Half of health professionals felt they did not have adequate Personal Protective Equipment, according to a survey by the Human Sciences Research Council (HSRC), in partnership with the University of KwaZulu-Natal’s Nelson R Mandela School of Medicine.
More frightening though, is that the survey found that nearly half of respondents didn’t know the incubation period of the disease, or its method of transmission.
The survey, which looked at the impact of Covid-19 on health workers, was conducted from April 11, 2020, to May 7, 2020 and aimed to ascertain the impact of the pandemic on the country’s health workers both physically and emotionally.
The survey which reached at least 7 607 respondents, has medical experts saying sources of information remain pivotal in remaining at an advantage against the pandemic.
Professor Khangelani Zuma who coordinated a webinar on the findings on Thursday elaborated on surveys put forward by the Human Science Research Council.
In the presentation, it was highlighted that health professionals indicated their lack of confidence in the availability and accessibility of personal protective equipment (PPE).

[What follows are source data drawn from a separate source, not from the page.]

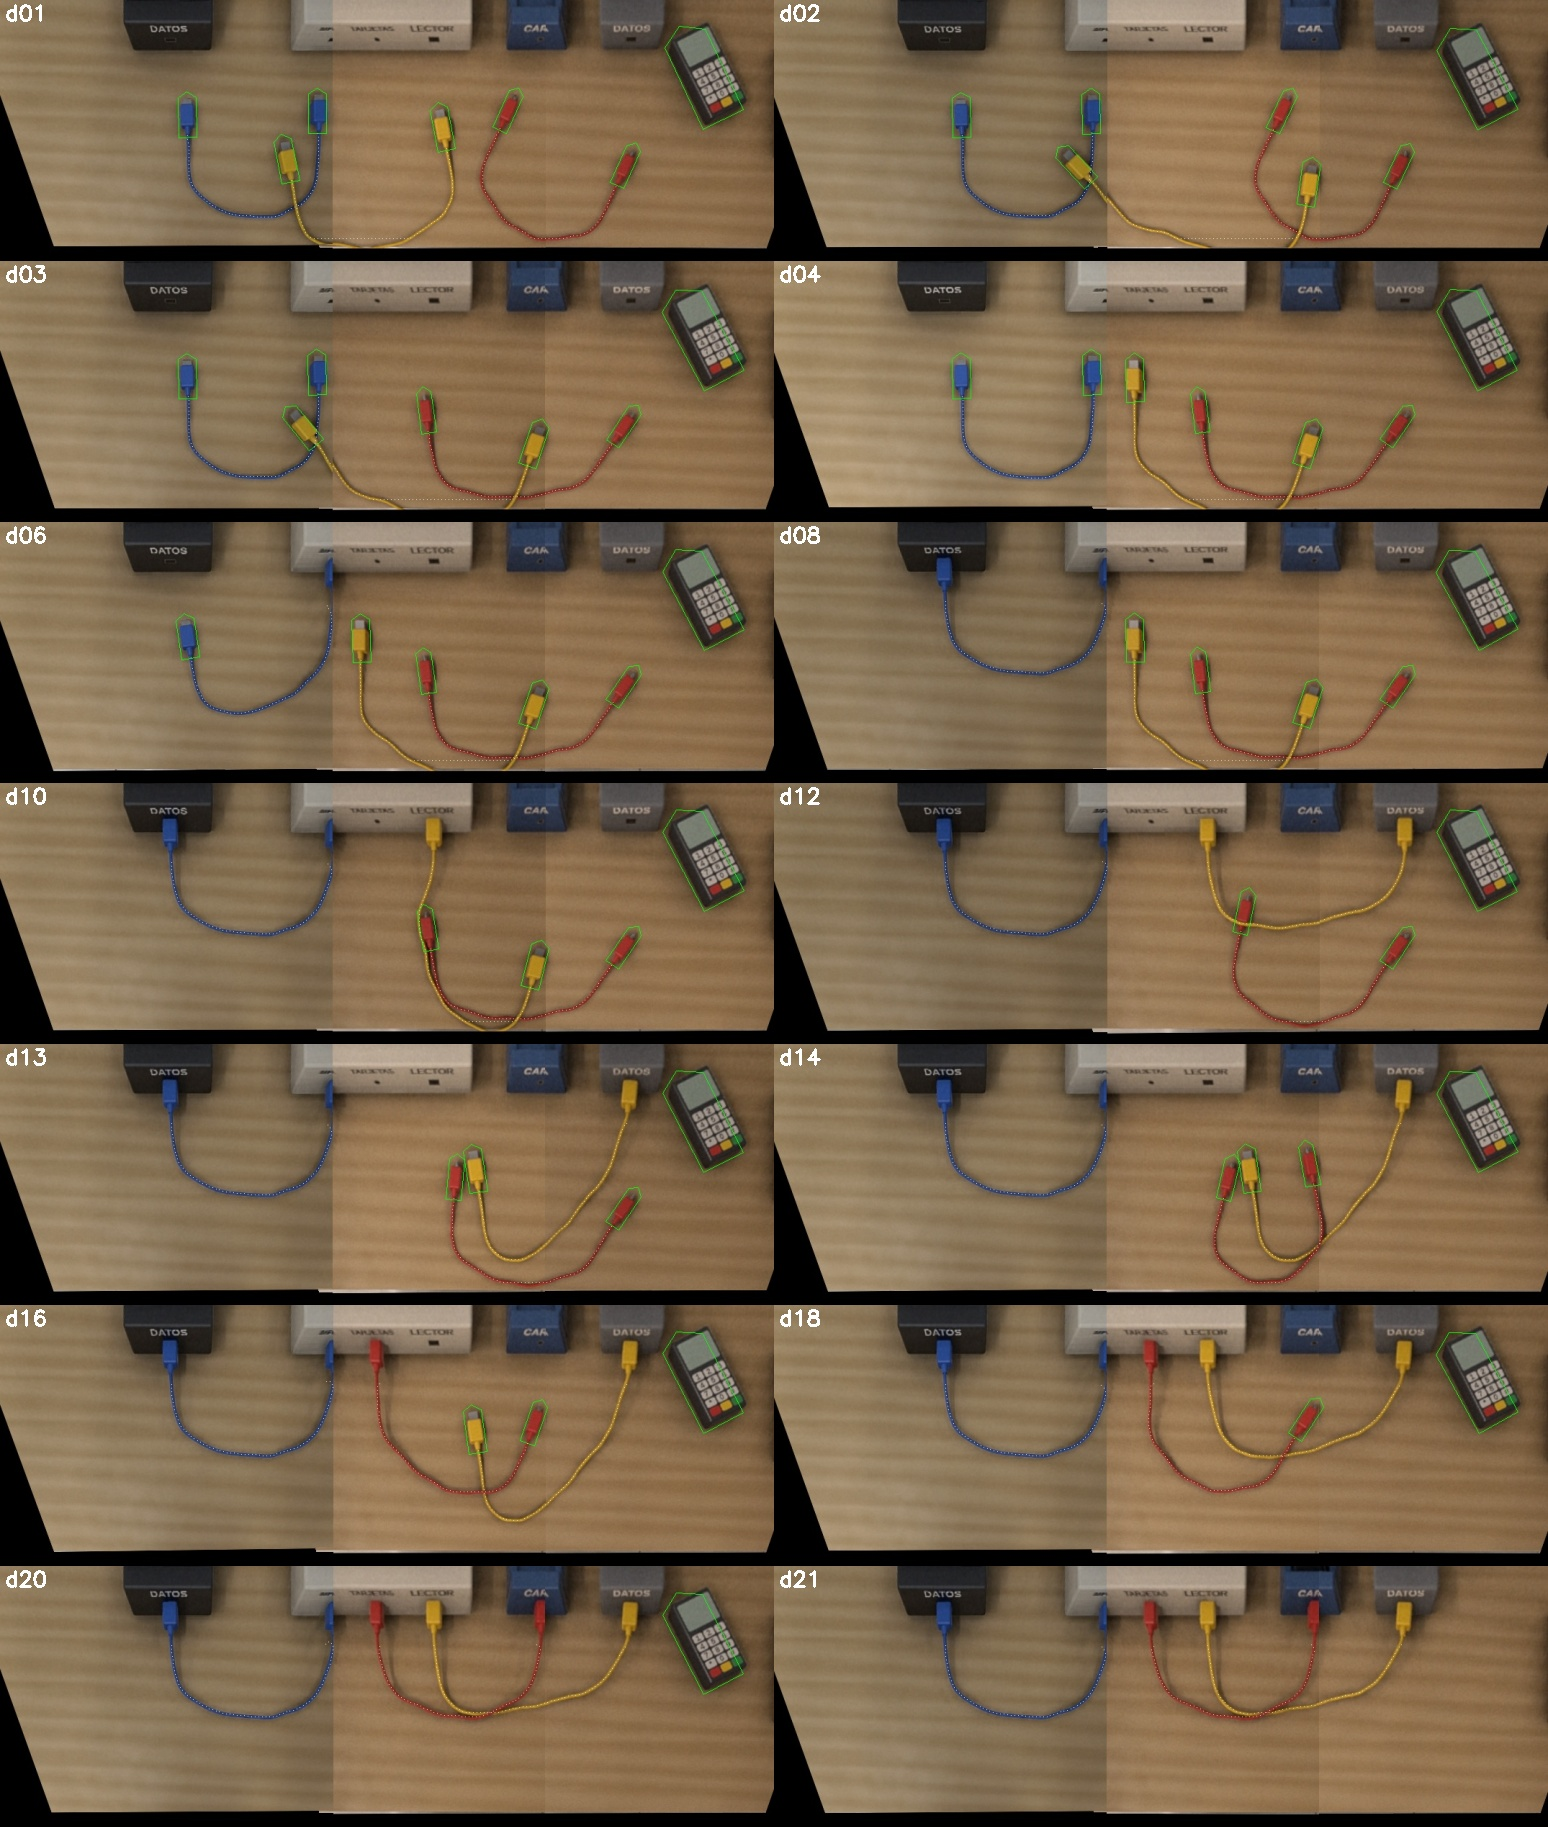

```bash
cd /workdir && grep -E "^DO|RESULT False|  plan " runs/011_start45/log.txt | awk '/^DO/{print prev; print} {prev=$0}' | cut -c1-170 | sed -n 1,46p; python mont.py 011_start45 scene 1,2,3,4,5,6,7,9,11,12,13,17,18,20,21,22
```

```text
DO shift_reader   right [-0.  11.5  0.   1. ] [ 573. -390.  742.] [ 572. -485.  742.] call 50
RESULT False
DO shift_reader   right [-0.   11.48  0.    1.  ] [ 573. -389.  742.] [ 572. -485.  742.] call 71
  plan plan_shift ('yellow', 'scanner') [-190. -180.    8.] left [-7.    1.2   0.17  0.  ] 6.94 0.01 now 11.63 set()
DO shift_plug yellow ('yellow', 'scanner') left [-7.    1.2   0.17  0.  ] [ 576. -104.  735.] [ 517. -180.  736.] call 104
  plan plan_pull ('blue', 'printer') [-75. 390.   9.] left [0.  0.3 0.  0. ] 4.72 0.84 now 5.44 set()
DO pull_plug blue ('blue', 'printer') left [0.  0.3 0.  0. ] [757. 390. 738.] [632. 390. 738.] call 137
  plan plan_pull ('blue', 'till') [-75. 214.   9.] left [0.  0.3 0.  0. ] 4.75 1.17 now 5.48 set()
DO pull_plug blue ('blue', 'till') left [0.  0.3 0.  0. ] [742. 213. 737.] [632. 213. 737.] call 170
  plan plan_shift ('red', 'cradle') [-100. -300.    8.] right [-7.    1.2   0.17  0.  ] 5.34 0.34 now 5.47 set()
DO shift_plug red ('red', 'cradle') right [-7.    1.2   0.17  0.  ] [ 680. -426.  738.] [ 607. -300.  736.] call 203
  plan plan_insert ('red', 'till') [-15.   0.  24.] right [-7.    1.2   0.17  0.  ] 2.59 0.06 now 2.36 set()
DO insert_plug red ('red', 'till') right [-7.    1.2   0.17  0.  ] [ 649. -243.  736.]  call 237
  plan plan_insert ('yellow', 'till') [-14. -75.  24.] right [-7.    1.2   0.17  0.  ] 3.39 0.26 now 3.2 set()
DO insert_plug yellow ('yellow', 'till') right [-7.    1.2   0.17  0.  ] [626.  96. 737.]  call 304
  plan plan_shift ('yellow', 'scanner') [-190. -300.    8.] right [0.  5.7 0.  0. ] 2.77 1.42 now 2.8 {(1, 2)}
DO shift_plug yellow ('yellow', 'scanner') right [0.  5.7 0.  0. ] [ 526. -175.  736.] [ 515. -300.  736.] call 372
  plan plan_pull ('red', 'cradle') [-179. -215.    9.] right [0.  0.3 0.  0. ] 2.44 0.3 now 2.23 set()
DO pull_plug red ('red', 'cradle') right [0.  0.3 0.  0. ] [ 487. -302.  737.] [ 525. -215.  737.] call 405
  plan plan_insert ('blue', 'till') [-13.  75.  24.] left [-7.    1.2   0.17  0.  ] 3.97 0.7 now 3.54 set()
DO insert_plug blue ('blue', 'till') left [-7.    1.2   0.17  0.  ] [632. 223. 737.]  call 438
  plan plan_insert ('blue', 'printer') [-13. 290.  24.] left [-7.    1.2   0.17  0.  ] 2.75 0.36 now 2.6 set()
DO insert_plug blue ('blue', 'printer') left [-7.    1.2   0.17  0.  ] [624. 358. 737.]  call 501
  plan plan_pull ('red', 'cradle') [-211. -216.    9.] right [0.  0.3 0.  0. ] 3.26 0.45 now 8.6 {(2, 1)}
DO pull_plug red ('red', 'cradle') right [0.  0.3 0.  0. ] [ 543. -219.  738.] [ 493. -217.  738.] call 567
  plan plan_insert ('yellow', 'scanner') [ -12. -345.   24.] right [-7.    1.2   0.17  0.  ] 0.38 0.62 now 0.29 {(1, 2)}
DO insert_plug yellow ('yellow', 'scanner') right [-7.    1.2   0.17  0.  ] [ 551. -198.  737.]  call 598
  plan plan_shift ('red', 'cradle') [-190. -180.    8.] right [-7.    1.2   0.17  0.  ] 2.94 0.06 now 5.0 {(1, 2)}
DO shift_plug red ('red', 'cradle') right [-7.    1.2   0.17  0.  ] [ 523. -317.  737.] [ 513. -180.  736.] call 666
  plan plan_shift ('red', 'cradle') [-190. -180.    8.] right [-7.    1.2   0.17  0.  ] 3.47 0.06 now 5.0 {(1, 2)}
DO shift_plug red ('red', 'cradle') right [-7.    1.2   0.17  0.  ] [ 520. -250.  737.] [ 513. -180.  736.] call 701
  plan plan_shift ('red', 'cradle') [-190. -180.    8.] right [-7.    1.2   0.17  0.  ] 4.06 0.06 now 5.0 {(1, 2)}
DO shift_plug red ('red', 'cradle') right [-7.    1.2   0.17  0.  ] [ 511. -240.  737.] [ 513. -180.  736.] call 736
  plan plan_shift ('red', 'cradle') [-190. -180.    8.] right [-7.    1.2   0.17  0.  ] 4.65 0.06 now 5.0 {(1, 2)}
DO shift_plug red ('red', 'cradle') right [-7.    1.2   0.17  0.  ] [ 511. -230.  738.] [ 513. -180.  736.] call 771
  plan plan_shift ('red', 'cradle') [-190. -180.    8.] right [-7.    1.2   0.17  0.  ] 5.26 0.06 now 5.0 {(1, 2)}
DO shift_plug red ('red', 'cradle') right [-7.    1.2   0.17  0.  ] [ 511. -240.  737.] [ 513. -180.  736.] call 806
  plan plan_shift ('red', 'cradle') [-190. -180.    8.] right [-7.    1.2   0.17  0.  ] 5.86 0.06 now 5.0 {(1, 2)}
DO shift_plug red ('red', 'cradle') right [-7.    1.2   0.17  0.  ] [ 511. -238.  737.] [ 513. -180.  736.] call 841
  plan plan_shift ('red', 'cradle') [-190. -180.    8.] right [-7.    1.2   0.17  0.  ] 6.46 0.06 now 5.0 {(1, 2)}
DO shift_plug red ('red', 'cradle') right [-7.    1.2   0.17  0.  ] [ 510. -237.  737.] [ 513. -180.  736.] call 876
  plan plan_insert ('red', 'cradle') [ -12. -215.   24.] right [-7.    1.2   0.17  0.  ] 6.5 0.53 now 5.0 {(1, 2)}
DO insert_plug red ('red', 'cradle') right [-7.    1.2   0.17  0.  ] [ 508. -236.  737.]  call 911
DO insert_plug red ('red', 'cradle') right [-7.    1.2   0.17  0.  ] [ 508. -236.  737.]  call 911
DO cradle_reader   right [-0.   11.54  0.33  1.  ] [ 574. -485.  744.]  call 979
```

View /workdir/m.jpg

This led to a perceived risk remaining high and confidence in the correct use of PPE remaining low.
Globally, more than 90 000 healthcare workers are thought to be infected with Covid-19 with more than 600 deaths recorded.
According to the Department of Health, at least 24 000 health workers have tested positive with more than 100 losing their lives.
“Due to the impact of the virus on frontline workers, HSRC and UKZN conducted ‘Front line talk’: A national survey of South African health care workers’ response to Covid-19, which reached at least 7607 health care workers over the age of 18 years in all nine provinces of South Africa.”
The survey looked at some of the following issues:
· Training received to respond to Covid-19
· Levels of knowledge, awareness and attitudes to Covid-19
· The use and access to Personal Protective Equipment (PPE) in the workplace
· Perceptions of risk in the workplace
· Concerns in relation to Covid-19
· Health and psychosocial wellbeing of the respondent
A total of 7 607 healthcare professionals participated in the survey, four in five participants were female, three in five were black African, three, of five participants came from urban formal areas, with half of the participants coming from most affected provinces Gauteng Western Cape KwaZulu-Natal and Eastern Cape.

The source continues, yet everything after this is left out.